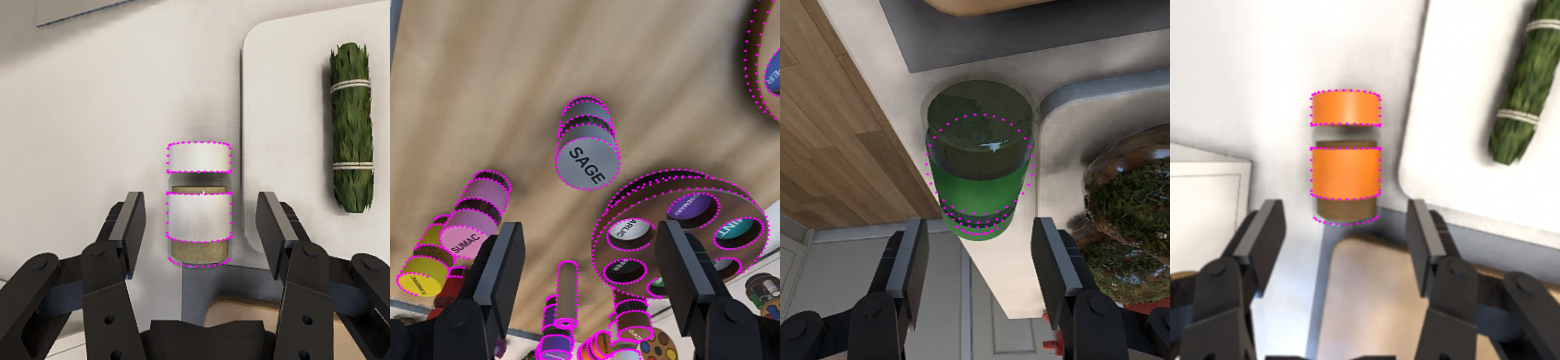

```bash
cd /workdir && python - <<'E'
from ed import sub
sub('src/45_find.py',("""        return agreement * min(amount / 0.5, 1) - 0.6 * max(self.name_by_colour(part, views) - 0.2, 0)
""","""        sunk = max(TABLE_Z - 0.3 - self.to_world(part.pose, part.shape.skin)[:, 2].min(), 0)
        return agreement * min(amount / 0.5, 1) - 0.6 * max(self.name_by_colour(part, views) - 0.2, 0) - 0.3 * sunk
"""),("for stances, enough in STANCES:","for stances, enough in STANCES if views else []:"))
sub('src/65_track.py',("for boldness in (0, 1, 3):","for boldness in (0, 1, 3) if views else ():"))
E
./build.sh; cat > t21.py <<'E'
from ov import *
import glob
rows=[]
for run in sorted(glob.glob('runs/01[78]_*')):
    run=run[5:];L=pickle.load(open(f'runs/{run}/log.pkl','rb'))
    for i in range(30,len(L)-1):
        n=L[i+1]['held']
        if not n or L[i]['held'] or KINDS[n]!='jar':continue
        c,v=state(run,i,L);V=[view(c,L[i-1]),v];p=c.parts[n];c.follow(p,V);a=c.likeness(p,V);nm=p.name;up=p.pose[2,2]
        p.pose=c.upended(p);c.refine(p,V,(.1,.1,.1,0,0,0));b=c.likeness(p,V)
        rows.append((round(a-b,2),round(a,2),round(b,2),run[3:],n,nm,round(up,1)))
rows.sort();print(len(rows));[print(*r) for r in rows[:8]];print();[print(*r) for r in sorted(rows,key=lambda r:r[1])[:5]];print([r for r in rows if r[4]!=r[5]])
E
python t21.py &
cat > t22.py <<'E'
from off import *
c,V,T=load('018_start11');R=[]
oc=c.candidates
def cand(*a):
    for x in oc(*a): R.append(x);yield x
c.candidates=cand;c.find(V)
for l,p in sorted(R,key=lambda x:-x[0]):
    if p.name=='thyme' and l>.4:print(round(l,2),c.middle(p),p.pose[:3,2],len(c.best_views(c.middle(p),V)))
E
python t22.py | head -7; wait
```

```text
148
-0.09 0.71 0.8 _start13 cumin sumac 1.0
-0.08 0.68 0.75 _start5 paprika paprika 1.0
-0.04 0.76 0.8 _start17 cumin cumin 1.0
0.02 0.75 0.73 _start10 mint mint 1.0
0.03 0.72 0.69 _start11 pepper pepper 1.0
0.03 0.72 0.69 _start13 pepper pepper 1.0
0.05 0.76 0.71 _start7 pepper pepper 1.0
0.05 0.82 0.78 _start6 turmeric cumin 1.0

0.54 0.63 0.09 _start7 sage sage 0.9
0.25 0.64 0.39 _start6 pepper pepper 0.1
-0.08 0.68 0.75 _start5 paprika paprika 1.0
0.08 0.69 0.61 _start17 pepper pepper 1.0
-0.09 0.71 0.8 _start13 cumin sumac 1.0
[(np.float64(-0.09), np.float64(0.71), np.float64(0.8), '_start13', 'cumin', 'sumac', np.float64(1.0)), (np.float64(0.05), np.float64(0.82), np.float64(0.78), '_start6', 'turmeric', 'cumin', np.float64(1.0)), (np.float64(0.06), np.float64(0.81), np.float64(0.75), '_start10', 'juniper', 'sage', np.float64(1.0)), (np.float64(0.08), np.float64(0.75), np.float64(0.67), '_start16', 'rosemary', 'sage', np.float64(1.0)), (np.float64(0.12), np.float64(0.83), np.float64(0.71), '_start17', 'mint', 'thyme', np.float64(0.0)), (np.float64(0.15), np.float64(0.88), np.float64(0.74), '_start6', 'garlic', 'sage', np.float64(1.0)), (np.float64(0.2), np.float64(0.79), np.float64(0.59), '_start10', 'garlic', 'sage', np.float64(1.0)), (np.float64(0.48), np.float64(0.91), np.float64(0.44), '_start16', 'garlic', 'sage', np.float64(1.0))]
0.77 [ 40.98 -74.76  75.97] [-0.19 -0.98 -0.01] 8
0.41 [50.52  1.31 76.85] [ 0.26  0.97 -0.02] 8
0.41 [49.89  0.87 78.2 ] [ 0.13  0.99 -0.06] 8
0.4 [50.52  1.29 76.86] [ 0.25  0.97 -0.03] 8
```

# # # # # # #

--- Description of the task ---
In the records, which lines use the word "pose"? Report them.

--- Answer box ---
""","""        sunk = max(TABLE_Z - 0.3 - self.to_world(part.pose, part.shape.skin)[:, 2].min(), 0)
        c,v=state(run,i,L);V=[view(c,L[i-1]),v];p=c.parts[n];c.follow(p,V);a=c.likeness(p,V);nm=p.name;up=p.pose[2,2]
        p.pose=c.upended(p);c.refine(p,V,(.1,.1,.1,0,0,0));b=c.likeness(p,V)
    if p.name=='thyme' and l>.4:print(round(l,2),c.middle(p),p.pose[:3,2],len(c.best_views(c.middle(p),V)))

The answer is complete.